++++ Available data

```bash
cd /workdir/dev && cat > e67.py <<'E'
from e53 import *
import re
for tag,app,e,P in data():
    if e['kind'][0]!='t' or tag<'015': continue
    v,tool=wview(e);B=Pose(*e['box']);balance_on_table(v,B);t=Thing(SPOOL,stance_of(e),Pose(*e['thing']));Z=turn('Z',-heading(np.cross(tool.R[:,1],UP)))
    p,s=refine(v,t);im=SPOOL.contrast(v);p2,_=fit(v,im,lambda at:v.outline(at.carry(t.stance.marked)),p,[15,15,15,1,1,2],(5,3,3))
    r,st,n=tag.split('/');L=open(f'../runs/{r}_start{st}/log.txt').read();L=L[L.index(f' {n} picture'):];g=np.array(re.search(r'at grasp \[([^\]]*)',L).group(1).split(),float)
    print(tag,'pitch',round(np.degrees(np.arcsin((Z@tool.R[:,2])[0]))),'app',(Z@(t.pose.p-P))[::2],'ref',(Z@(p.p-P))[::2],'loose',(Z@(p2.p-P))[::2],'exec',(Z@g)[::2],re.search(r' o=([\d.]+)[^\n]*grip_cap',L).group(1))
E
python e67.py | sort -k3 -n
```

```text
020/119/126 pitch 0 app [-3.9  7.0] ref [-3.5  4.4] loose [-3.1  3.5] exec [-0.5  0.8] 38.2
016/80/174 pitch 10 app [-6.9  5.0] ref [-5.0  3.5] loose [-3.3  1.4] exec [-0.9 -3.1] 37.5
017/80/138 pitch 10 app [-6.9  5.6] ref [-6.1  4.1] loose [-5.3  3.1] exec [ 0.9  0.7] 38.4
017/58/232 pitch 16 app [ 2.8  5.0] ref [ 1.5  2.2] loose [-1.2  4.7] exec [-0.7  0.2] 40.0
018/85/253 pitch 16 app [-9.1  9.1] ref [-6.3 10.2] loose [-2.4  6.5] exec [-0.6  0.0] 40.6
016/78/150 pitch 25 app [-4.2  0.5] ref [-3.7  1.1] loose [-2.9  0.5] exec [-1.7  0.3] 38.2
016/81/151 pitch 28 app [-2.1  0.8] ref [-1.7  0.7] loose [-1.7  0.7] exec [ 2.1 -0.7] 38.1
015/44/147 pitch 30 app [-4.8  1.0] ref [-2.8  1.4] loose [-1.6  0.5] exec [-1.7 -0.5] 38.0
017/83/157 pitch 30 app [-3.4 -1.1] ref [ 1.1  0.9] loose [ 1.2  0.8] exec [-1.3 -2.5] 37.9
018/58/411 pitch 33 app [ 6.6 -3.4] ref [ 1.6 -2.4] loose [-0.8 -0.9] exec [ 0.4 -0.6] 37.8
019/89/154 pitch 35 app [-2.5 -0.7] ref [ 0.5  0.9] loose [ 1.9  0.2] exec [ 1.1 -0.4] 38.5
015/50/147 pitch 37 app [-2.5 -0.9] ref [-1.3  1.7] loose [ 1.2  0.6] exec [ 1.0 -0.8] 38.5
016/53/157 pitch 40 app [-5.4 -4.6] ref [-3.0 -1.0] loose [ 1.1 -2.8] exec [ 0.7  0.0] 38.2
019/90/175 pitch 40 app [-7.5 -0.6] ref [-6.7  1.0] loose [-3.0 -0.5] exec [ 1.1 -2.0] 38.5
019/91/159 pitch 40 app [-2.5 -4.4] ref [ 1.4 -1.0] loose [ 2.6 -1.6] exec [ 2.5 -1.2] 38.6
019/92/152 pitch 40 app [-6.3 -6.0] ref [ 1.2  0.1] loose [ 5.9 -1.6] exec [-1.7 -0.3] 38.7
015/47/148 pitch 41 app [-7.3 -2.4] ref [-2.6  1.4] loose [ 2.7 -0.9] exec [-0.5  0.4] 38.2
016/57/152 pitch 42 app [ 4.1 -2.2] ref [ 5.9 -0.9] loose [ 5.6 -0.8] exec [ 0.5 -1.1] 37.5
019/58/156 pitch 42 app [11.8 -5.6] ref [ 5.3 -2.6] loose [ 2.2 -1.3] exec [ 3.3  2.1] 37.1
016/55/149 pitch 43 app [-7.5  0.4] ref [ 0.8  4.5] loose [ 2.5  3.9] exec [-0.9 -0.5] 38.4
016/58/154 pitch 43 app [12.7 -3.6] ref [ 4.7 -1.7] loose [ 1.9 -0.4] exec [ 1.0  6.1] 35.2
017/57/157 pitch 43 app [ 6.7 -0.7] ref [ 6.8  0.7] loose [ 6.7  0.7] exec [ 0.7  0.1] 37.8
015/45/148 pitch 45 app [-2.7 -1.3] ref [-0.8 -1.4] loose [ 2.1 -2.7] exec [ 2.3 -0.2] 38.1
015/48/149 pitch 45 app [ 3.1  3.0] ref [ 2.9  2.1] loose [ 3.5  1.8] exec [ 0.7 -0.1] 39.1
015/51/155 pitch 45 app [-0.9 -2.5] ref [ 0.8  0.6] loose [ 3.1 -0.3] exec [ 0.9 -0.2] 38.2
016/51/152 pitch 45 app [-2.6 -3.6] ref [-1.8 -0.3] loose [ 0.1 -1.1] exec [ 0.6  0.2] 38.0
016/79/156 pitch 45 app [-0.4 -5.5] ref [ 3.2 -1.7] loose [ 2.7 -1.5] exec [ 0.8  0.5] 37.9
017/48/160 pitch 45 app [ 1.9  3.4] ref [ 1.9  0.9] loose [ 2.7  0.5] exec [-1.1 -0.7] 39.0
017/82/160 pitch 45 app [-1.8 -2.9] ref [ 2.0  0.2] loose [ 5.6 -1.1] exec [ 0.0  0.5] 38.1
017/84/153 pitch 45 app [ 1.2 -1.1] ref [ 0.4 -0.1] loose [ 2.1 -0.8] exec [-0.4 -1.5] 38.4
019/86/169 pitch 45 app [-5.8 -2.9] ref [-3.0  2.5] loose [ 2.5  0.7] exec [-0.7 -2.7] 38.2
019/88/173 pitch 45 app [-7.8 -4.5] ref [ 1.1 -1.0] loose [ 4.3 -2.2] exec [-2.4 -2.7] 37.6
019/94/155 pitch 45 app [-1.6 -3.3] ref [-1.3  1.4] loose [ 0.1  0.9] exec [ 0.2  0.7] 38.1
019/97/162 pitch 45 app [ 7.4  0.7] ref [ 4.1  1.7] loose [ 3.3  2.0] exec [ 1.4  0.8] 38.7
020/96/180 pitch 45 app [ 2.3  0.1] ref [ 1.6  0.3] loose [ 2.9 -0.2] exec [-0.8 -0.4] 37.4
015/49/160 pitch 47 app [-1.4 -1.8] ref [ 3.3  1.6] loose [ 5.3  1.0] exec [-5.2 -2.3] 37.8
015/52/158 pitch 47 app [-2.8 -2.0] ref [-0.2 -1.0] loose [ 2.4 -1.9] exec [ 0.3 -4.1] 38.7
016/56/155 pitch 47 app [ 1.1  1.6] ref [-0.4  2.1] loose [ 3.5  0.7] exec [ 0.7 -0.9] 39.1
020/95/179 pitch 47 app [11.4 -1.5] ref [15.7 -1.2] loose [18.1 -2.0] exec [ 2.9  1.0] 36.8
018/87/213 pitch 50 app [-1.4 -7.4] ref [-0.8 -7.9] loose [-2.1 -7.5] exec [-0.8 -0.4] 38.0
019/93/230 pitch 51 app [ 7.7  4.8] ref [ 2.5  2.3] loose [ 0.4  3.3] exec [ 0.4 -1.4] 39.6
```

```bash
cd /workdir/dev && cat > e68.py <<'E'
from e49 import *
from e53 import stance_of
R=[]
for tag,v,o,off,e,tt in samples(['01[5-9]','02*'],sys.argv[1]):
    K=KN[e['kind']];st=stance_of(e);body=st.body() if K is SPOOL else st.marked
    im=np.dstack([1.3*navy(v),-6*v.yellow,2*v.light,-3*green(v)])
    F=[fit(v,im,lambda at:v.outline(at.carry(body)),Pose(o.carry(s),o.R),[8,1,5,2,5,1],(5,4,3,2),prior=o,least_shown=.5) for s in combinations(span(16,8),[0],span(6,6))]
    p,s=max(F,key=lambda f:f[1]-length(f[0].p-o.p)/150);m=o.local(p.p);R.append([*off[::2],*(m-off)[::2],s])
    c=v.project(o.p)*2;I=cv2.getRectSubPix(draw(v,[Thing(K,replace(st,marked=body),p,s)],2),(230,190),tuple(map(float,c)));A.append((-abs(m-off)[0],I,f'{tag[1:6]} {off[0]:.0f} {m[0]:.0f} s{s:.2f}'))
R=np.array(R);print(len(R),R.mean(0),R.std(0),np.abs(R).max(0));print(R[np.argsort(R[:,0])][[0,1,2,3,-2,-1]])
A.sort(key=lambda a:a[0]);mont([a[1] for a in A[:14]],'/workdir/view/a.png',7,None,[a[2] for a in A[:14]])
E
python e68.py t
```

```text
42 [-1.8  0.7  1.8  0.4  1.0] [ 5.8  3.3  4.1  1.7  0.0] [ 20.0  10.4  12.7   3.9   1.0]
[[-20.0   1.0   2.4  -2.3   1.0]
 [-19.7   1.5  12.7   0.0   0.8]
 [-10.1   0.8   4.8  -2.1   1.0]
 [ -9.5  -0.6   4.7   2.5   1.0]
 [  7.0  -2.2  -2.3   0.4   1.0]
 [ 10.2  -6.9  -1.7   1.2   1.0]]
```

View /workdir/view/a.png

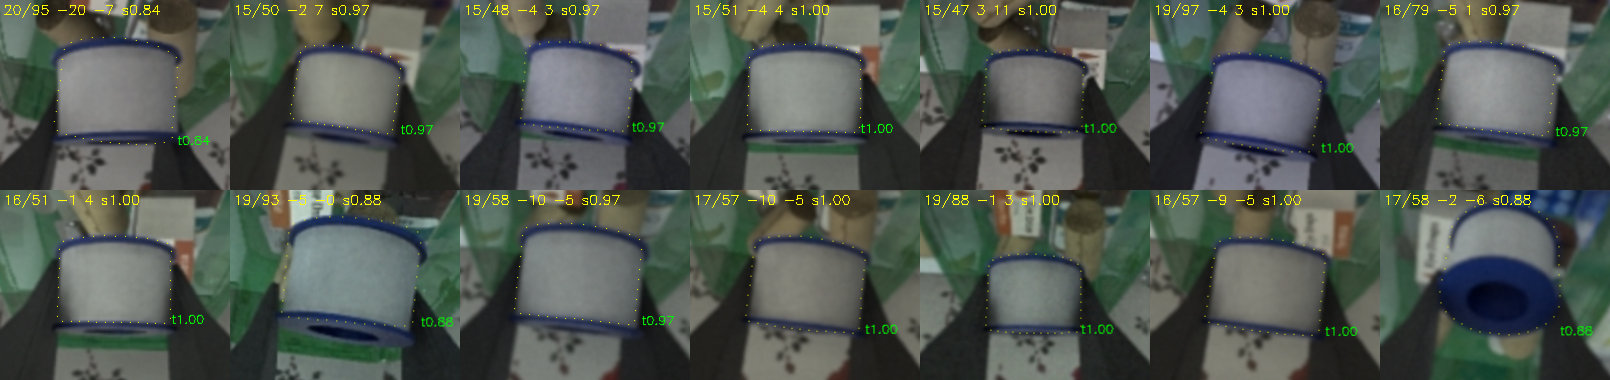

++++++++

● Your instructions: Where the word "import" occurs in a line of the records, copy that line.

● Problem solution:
from e53 import *
import re
from e49 import *
from e53 import stance_of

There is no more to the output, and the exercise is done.